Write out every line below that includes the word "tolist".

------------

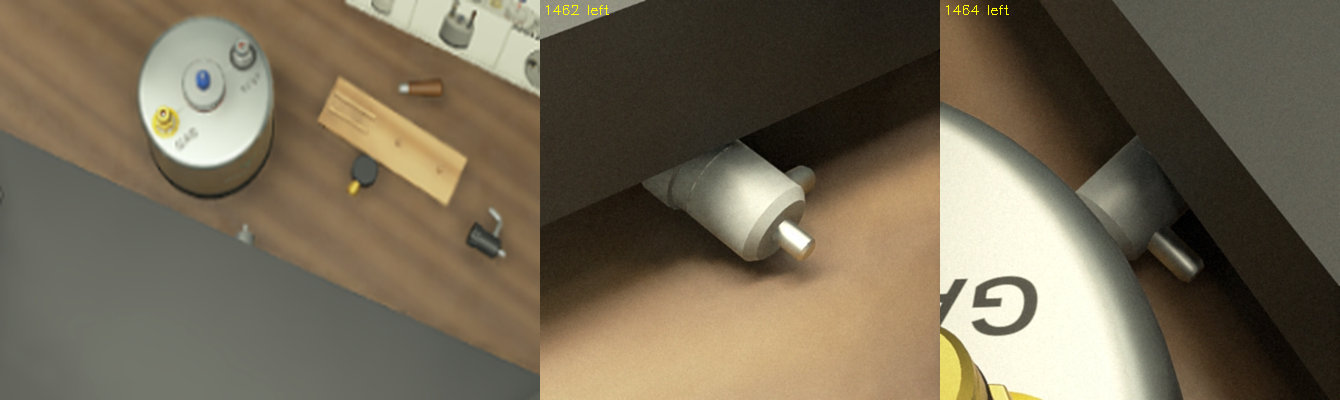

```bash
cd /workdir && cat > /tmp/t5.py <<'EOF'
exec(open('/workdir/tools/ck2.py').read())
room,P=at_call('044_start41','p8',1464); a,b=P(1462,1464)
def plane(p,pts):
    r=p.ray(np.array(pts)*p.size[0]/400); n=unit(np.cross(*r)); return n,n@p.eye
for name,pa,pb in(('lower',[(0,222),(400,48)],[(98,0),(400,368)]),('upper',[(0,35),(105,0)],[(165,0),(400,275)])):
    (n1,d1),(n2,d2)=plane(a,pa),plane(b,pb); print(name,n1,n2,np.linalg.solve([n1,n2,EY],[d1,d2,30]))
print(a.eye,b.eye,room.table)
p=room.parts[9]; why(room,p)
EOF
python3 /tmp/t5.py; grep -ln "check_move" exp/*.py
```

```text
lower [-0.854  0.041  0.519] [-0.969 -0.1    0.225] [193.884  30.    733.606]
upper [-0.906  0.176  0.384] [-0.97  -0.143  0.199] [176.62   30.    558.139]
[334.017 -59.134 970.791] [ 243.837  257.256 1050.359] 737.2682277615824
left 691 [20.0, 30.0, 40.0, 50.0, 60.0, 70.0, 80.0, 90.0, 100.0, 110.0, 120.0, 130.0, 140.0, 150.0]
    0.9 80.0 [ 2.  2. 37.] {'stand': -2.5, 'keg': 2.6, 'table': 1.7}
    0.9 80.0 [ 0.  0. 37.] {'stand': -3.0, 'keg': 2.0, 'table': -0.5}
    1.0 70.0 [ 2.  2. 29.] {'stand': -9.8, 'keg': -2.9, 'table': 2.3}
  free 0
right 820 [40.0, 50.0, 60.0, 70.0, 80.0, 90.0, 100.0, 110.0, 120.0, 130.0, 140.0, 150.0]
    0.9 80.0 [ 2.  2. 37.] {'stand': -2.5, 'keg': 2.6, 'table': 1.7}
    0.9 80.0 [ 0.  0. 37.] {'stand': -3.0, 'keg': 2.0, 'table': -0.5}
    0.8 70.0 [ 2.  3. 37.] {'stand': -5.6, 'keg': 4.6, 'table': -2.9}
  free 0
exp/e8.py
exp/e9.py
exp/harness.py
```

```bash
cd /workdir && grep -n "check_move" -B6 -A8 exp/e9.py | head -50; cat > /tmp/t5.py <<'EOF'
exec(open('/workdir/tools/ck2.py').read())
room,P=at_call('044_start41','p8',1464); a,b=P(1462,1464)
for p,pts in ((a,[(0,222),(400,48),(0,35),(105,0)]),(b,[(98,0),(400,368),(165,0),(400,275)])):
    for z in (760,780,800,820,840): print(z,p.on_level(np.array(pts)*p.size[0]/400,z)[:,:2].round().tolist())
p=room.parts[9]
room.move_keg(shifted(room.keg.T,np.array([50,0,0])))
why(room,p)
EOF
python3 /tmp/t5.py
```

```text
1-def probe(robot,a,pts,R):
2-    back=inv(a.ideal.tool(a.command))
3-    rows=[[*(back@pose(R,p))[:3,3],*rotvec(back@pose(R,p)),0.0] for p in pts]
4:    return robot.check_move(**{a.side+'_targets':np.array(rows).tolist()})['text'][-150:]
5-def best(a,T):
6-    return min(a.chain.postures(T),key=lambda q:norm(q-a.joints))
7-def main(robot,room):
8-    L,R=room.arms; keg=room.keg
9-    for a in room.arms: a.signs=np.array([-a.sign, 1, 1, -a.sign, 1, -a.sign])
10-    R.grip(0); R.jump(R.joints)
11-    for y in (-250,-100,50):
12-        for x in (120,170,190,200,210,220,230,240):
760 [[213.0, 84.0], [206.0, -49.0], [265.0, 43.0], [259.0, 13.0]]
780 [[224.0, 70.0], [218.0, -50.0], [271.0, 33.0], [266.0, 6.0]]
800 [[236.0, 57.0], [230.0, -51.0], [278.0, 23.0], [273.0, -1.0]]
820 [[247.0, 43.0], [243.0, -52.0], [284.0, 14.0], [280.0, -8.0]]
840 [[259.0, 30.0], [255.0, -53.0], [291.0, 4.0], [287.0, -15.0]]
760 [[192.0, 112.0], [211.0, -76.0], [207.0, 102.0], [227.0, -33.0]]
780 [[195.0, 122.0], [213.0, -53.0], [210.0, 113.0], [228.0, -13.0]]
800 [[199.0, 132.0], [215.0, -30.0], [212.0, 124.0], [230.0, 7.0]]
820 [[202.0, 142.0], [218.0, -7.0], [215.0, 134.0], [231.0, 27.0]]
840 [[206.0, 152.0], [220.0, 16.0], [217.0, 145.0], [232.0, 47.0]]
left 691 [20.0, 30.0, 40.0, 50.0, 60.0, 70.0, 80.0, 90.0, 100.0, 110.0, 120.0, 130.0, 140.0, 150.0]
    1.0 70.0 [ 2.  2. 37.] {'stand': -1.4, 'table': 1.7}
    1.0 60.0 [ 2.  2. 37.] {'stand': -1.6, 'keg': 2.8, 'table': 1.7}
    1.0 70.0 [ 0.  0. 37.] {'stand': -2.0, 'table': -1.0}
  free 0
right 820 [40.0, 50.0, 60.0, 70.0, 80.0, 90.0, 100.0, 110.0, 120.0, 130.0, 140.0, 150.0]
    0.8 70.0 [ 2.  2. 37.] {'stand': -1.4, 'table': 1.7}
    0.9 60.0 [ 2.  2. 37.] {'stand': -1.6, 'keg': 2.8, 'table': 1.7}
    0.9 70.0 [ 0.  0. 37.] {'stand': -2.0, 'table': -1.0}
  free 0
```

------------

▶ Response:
    for z in (760,780,800,820,840): print(z,p.on_level(np.array(pts)*p.size[0]/400,z)[:,:2].round().tolist())
4:    return robot.check_move(**{a.side+'_targets':np.array(rows).tolist()})['text'][-150:]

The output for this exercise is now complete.